Je note au passage qu’on voit de plus en plus de gens qui porte le masque, ce qui est une excellente chose. Cela veut dire qu’il y a une prise de conscience de la part de la population quant à la gravité de la situation sanitaire due au covid-19.
La deuxième ligne de défense consiste en la prise en charge des malades dans les hôpitaux en permettant aux patients qui ont besoin de soins intensifs d’être pris en charge convenablement, en particulier en matière d’oxygène.
Troisièmement, vacciner, vacciner, vacciner…Se faire vacciner devient un acte de protection individuelle et collective. Quand on en a l’occasion, il faut se faire vacciner.
Certes, on peut attraper la maladie en étant vacciné, on peut certes être contagieux, mais on a très peu de chances de faire une forme grave et encore moins de décéder.
Mon appel : s’il vous plaît respectez les mesures barrières, restez chez vous et vaccinez-vous !

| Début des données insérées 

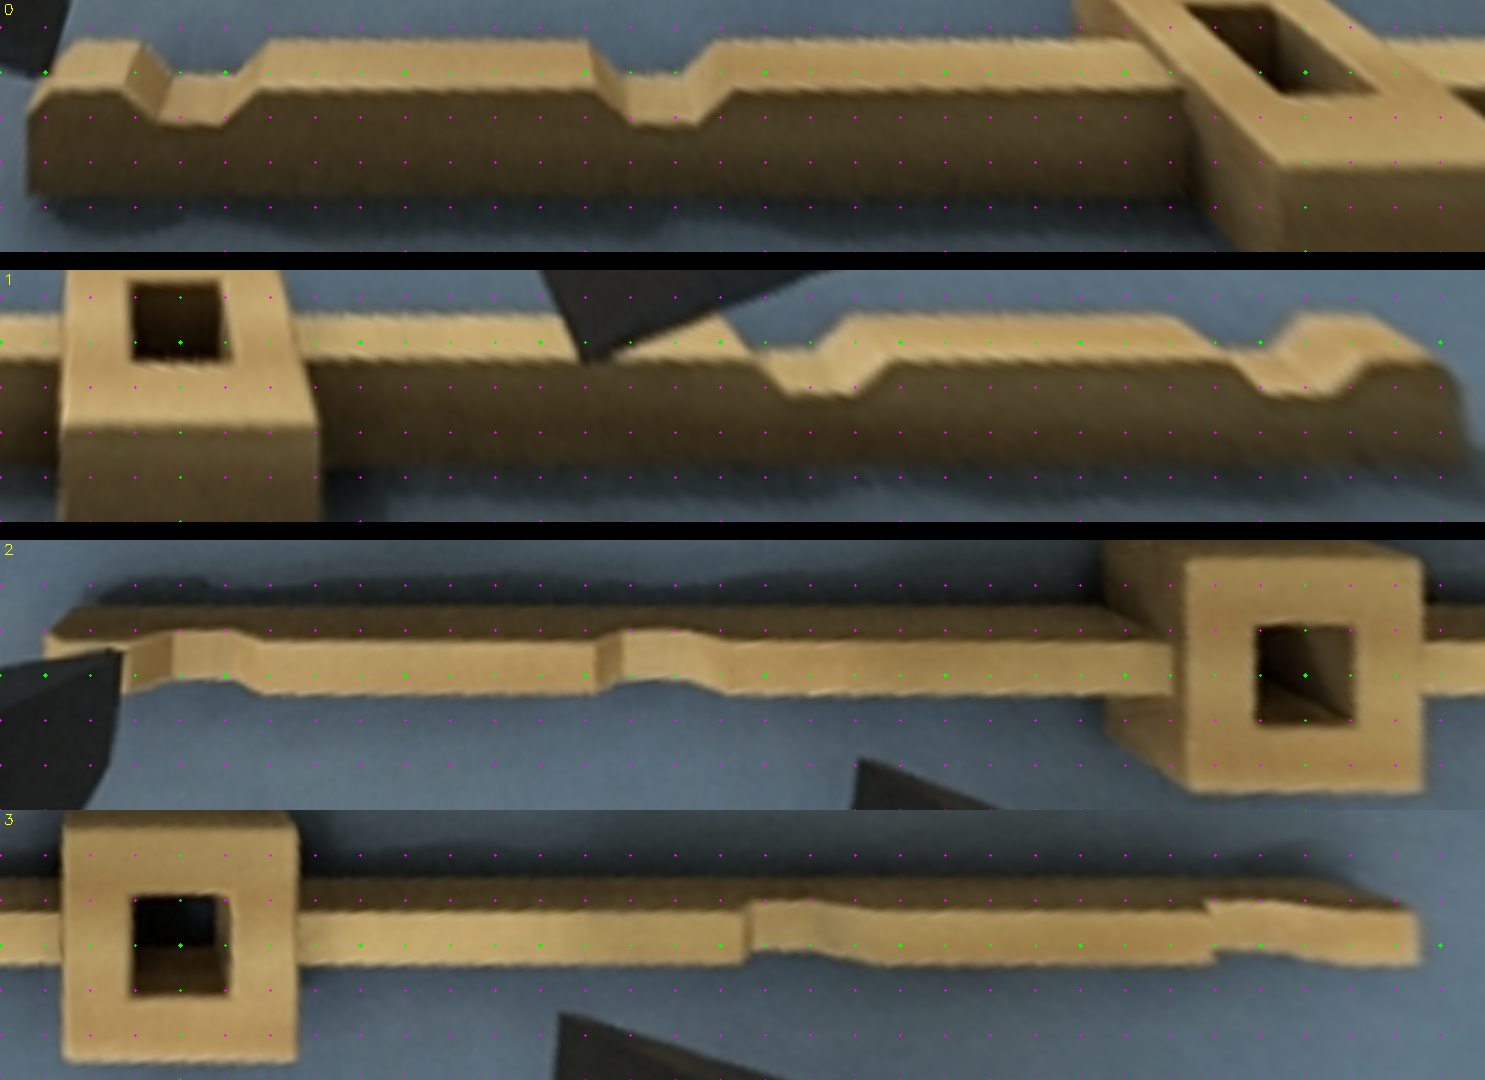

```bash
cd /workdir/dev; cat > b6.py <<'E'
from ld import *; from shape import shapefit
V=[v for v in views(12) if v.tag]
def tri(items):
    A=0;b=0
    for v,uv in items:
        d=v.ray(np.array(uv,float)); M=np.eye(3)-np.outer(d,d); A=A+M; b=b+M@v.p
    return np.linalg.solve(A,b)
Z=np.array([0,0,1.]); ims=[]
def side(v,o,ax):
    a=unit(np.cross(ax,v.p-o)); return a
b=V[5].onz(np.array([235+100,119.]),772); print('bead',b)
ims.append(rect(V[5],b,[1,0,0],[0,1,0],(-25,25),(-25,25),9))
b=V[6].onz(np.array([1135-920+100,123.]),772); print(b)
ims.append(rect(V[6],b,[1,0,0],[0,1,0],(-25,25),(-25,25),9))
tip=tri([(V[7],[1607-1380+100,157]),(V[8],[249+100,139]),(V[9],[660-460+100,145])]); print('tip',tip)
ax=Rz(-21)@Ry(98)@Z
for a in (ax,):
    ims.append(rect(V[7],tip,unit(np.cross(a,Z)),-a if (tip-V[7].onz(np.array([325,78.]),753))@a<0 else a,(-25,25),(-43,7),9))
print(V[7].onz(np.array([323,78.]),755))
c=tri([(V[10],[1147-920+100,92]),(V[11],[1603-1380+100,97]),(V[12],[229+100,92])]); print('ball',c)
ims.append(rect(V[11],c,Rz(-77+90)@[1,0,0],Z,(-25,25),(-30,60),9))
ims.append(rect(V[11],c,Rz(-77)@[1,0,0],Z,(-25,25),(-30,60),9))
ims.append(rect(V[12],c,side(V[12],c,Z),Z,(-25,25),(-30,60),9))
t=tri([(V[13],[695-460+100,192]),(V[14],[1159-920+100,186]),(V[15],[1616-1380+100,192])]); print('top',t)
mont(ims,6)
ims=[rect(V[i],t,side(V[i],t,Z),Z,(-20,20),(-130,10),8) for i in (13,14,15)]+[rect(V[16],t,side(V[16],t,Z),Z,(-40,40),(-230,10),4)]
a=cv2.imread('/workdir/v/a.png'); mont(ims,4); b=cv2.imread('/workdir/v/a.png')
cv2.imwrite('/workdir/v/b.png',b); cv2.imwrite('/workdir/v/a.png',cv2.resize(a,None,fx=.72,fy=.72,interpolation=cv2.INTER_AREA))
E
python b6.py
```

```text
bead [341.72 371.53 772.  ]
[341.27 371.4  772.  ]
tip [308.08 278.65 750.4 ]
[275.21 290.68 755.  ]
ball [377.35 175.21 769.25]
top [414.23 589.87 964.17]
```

Comment voyez-vous l’avenir ?
C’est une situation relativement inédite. Parce que nous avons affaire à un mutant. Ce n’est pas en fait le même virus qu’au début de la pandémie. On peut considérer que c’est une nouvelle épidémie qui est venue se greffer à la première. Nous sommes avec le Delta alors que nous étions avec le variant Alpha.